Lorenz attractor

The most well known attractor is the Lorenz attractor. This was discovered by Edward Lorenz in the 1960s while he was trying to create a mathematical model to describe the behaviour of convection cells in the Earth’s atmosphere. He developed a system of three non-linear differential equations that represented the flow of air within a simplified atmospheric model, with the aim of capturing the complex dynamics of convection.

$$\left\{ \begin{array}{ll} \frac{dx}{dt}&=&\sigma (-x + y)\\ \frac{dy}{dt}&=& -x z + \rho x - y \\ \frac{dz}{dt}&=& x y - \beta z \end{array} \right.$$

Using early computers he was able to carry out numerical simulations of the equations. In these simulations he noticed that with smallest of changes to the initial conditions, the trajectories of the solutions would diverge dramatically over time. He famously described this as the “butterfly effect”, underscoring the extreme sensitivity of chaotic systems to initial conditions. Lorenz’s work fundamentally changed the understanding of deterministic chaos and influenced the development of chaos theory and the study of non-linear dynamical systems in the various scientific disciplines.

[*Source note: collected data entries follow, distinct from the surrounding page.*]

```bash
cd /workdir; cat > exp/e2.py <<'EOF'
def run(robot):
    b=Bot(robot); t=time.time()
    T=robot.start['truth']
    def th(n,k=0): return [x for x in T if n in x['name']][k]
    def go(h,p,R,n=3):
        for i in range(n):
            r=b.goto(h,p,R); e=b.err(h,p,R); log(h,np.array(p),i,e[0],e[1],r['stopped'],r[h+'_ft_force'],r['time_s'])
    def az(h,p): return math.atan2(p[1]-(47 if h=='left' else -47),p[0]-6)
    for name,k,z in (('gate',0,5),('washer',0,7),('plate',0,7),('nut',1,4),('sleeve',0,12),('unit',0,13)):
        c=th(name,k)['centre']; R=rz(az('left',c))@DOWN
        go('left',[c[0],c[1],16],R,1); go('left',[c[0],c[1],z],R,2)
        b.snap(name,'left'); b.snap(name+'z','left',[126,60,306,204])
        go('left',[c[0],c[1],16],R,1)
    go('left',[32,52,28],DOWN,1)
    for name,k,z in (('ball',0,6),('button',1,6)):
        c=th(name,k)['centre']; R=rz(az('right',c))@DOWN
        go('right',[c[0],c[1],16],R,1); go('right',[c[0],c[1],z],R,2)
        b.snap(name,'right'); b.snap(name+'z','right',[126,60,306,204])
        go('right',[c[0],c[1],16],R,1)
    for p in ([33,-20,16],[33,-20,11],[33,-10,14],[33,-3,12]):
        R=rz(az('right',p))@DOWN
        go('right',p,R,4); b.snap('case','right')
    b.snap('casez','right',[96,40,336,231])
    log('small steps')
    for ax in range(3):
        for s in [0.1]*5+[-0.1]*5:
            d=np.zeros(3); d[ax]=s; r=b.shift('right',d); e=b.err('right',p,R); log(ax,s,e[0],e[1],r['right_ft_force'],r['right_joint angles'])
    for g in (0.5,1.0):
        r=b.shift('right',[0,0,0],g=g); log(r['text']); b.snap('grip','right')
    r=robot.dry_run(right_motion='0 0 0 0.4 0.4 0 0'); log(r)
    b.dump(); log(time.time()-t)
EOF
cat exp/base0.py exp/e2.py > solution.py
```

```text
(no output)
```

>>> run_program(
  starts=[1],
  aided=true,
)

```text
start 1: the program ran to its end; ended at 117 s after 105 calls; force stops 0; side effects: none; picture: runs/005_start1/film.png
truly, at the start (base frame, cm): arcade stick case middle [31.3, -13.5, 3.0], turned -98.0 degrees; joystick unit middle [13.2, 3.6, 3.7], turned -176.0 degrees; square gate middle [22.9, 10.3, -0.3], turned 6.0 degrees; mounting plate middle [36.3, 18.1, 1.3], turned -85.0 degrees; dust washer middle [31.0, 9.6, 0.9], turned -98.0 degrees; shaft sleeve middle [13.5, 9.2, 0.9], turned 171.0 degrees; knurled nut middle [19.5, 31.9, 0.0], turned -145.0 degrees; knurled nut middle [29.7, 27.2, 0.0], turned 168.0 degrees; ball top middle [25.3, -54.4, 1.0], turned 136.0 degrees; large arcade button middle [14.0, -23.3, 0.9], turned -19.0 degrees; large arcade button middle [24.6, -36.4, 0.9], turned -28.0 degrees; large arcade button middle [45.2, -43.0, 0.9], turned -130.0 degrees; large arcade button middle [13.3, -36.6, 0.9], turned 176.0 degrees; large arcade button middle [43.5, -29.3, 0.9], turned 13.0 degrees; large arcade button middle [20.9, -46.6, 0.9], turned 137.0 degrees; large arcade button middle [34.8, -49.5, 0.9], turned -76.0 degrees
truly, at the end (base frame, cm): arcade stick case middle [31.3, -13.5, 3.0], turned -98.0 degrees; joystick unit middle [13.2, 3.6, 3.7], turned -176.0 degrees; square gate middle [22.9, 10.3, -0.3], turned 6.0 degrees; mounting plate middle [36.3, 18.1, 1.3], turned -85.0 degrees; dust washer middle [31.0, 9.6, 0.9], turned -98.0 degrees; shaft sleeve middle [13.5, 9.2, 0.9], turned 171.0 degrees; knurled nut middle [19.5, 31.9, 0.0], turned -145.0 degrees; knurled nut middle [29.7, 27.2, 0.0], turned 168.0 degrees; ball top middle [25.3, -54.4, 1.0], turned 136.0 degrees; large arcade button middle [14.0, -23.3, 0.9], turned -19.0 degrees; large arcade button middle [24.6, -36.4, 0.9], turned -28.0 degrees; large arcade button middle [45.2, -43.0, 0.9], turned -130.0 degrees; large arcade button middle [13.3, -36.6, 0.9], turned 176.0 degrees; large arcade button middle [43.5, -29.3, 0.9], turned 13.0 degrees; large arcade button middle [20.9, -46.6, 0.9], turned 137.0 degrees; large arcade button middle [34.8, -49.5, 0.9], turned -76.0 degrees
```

The classic butterfly shaped solution curve is achieved when $\rho = 28, \ \sigma = 10$ and $\beta = 8/3$, and initial conditions such as $[0, 1, 15]$.

De Jong attractor

The De Jong attractor can be characterised by the following equations

$$x_{n+1} = \sin(a y_n) - \cos(b x_n) \\ y_{n+1} = \sin(c x_n) - \cos(d y_n),$$

Here $a,\ b,\ c$ and $d$ are constants. Generating $(x,y)$ coordinates over many iterations results in some striking visualisations of the attractor

The above plots have the same initial conditions for $x$ and $y$ but show how changing the values of the parameters $a,\ b,\ c$ and $d$ affects the system.

Clifford attractor

A variation of the De Jong attractor is the Clifford attractor:

$$x_{n+1} = \sin(a y_n) + c \cos(b x_n) \\ y_{n+1} = \sin(c x_n) + d \cos(d y_n),$$

Similar to the De Jong attractor, varying the constants $a,\ b,\ c$ and $d$ with set initial conditions, and plotting $x$ and $y$ over a large number of iterations leads to some cool looking plots.

Other attractors

The discovery of the Lorenz attractor prompted the emergence of a large number of chaotic systems in various disciplines. These new chaotic systems take on different topological structures i.e. one-scroll, multi-scroll, butterfly, multi-wing. Some of these are Visualised below.

Aizawa

The Aizawa attractor, names after Akira Aizawa is described by the following set of differential equations:

$$\left\{ \begin{array}{ll} \frac{dx}{dt}&=&(z - b) x - d y\\ \frac{dy}{dt}&=& d x + (z - b) y\\ \frac{dz}{dt}&=&c + a z - \frac{z^3}{3} -\\& &\;(x^2+y^2)(1+e z)+f z x^3 \end{array} \right.$$

The above visualisations correspond to parameter values of $a = 1,\ b = 0.7,\ c = 0.6,\ d = 3.5,\ e = 0.25,\ f = 0.1$.

Three-scroll

$$\left\{ \begin{array}{ll} \frac{dx}{dt}&=& y + a x y +x z \\ \frac{dy}{dt}&=& 1 - b x^2 +yz \\ \frac{dz}{dt}&=& x-x^2-y^2 \end{array} \right.$$

The above visualisations correspond to parameter values of $a = 1,\ b = 0.7,\ c = 0.6,\ d = 3.5,\ e = 0.25,\ f = 0.1$.

Thomas attractor

$$\left\{ \begin{array}{ll} \frac{dx}{dt}&=&\sin y -bx\\ \frac{dy}{dt}&=&\sin z -by\\ \frac{dz}{dt}&=&\sin x-bz \end{array} \right.$$

The above visualisations correspond to parameter values of $a = 1,\ b = 0.7,\ c = 0.6,\ d = 3.5,\ e = 0.25,\ f = 0.1$.

Multi-wing attractors

Dadras

$$\left\{ \begin{array}{ll} \frac{dx}{dt}&=& y - a x +b y z\\ \frac{dy}{dt}&=& c y - x z +z\\ \frac{dz}{dt}&=& d x y - e z \end{array} \right.$$

The above visualisations correspond to parameter values of $a = 1,\ b = 0.7,\ c = 0.6,\ d = 3.5,\ e = 0.25,\ f = 0.1$.